Значит, сижу я за роялем и зубрю Полонез Шопена (для точности cis– и c-moll) и слушаю то, что позади меня. И возникает сложная звуковая картина: скрип старых половиц под мамиными шагами, ее короткие реплики, похожие на рокот оркестрового инструмента; я слышу неожиданно возникающие острова в звуках: паузы. А в них явственно различимое чирканье карандашей; и вдруг – резкий звук зажигающейся спички, и тотчас скрип двери. Это мама «курит в коридор», стоя в комнате.
Что-то шуршит на столе, что-то шуршит со стола – вероятно, толстенный том папиных любимых фламандцев;
и Бруса тихие и совсем короткие реплики – он почти ничего не говорит (неразговорчив, кажется, по сей день), но когда улыбается, как ни странно, слышно: «въезжает» в улыбку коротким смешком, носовым звуком;
слышен знакомый перезвон чашек и мамино неизменное: «тебе чай на рояль или…», и это последнее перед тем, как крутанусь я на круглом стульчике лицом к комнате, и всякий раз удивление: как светло! Сидела-то я, уткнувшись в пюпитр, делая вид, что меня абсолютно не интересует то, что происходит в комнате. А Брус в это время делал вид, что его абсолютно не интересуют Полонезы Шопена. И «хукал» носом.

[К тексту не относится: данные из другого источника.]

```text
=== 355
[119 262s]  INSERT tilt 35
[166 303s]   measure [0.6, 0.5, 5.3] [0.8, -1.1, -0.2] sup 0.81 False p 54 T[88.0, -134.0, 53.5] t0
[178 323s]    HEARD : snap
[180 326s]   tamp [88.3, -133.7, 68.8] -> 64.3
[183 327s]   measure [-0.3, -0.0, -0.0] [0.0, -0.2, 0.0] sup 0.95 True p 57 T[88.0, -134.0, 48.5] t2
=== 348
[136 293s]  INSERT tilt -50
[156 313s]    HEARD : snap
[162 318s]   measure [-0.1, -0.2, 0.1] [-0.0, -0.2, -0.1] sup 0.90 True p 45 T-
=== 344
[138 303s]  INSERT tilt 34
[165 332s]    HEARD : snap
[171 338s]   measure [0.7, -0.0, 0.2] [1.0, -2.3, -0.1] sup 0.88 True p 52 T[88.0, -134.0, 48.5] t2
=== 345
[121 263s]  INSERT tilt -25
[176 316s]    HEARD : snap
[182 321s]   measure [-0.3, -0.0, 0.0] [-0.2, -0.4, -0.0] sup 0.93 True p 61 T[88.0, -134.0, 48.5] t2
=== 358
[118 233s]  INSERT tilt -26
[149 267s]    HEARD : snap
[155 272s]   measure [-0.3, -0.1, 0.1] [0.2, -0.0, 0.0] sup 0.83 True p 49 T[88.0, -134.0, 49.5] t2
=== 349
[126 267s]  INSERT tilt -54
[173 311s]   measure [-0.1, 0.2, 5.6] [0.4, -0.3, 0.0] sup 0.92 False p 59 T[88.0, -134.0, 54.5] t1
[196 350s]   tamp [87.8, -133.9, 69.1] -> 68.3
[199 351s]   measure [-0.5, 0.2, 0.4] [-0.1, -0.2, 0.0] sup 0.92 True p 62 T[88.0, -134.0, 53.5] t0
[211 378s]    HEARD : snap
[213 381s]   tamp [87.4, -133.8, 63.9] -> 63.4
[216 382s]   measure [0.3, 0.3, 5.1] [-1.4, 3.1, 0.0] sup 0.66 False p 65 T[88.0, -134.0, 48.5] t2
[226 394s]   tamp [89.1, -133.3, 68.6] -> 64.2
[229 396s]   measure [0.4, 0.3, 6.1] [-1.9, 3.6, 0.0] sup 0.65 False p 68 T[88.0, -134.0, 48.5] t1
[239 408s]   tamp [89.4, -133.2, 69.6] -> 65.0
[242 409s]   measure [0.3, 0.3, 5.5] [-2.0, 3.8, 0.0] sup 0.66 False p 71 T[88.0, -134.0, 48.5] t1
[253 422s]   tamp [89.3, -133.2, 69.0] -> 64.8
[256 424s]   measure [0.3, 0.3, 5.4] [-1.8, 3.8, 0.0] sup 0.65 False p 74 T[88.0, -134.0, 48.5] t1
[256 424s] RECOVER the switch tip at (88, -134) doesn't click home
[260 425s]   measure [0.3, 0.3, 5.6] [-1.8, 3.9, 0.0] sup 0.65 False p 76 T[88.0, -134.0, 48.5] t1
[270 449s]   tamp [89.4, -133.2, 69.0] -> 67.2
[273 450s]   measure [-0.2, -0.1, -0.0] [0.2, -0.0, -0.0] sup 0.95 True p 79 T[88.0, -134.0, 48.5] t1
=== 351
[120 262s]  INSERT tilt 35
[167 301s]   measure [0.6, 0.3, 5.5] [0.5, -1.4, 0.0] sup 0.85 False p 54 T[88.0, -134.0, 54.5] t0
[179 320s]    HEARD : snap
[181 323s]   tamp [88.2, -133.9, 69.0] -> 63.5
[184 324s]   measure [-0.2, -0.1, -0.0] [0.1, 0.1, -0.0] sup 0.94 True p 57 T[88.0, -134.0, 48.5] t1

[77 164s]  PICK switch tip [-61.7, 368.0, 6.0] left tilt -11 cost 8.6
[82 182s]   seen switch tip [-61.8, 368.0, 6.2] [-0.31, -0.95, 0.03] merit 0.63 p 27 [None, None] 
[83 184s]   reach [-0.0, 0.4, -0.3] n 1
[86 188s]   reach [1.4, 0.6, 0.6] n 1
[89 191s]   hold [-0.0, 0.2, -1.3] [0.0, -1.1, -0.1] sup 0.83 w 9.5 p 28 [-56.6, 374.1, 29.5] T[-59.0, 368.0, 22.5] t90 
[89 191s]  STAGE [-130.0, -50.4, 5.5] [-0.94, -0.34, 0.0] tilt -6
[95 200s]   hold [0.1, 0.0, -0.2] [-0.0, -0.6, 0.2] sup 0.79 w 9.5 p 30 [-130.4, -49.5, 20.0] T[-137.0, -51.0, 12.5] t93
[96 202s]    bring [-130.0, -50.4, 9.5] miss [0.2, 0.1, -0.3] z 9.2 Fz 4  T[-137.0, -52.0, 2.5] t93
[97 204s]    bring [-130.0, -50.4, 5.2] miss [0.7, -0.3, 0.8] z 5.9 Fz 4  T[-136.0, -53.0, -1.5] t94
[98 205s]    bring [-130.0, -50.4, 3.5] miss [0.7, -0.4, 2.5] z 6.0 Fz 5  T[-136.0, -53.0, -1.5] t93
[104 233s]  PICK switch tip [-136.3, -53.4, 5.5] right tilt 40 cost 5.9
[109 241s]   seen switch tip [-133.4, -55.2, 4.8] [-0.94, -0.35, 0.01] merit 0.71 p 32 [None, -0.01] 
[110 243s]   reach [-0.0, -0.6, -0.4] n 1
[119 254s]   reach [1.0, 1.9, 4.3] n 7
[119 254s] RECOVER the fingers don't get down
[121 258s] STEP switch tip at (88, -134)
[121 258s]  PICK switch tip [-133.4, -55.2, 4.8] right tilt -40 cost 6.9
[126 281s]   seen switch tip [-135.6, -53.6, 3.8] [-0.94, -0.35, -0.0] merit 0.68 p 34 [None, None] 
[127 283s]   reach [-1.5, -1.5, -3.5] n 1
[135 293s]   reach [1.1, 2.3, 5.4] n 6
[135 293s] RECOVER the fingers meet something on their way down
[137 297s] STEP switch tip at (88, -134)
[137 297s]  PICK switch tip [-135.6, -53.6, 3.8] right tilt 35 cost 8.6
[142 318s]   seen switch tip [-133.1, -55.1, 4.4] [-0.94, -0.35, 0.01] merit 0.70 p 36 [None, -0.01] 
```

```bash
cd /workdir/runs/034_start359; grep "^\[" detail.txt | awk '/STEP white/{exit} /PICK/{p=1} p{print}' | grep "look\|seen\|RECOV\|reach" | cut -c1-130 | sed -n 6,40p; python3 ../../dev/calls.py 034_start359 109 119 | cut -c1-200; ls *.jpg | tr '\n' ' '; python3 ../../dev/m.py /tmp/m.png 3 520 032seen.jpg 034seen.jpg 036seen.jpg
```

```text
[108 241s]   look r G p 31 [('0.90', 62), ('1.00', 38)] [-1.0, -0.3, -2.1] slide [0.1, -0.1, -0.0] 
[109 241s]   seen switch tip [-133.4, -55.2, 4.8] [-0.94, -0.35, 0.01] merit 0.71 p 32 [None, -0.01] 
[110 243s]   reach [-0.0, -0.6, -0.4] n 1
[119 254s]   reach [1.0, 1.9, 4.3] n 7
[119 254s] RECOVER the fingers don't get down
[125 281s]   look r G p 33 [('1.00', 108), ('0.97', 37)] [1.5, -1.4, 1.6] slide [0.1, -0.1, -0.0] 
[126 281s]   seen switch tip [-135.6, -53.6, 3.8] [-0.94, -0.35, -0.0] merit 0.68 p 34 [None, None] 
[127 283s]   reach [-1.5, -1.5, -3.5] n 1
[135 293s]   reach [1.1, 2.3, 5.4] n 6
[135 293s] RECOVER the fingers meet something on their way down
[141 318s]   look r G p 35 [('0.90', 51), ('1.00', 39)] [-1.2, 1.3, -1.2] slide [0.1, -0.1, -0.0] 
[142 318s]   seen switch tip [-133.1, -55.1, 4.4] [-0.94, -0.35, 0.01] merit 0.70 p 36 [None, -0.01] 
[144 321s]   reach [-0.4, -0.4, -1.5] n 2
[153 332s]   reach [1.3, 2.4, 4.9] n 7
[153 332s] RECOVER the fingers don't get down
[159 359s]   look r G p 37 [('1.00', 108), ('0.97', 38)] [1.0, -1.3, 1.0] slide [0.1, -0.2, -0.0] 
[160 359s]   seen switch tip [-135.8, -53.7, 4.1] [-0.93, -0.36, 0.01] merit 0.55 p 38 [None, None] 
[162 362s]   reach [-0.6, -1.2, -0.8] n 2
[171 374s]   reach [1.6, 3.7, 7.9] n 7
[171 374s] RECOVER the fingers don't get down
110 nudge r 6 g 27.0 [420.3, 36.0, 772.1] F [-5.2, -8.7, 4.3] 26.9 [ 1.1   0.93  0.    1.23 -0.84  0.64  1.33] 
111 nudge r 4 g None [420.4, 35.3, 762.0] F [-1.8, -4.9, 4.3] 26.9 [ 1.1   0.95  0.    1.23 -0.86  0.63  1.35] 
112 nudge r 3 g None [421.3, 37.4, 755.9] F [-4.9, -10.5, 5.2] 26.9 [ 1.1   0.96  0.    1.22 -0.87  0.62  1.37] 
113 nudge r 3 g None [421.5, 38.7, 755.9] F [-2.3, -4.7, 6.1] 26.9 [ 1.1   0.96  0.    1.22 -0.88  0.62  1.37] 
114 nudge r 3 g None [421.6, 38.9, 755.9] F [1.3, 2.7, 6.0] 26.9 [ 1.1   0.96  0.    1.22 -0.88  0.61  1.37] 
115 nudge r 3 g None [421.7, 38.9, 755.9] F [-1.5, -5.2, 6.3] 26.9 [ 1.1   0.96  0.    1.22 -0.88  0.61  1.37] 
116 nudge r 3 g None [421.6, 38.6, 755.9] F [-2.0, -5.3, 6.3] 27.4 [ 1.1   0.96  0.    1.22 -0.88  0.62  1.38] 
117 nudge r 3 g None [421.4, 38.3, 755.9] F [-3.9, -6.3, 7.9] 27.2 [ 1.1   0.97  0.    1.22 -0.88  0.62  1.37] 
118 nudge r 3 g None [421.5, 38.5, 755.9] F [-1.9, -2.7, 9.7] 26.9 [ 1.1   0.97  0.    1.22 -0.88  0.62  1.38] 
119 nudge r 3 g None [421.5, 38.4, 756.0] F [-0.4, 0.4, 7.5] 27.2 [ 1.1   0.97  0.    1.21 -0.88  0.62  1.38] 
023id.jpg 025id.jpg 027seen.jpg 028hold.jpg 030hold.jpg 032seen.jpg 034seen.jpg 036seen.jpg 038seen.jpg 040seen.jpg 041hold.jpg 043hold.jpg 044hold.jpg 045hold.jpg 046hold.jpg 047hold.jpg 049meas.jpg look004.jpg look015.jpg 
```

Я очень люблю этот автопортрет: Брус в соломенной шляпе-бриле. Шляпа эта очень ему шла, и он носил ее повсюду: на пляж, на этюды, в парк, где проходили концерты.
Киевские парки над Днепром – это особенное место, и мы проводили там лето не хуже, чем если бы проводили его в Венском, Булонском или каком-нибудь другом, Бог весть, каком лесу.
Но чтобы добраться до этих райских мест, надо было пройти весь Крещатик, от Бессарабки до самого конца, до самого того места, где стоит легкая, как игрушка, Филармония (бывшее Купеческое Собрание), а за ней – море зелени. Вот в нее-то мы и окунались, переходя из одной плоскости в другую, из парка в парк по лестницам и мостикам.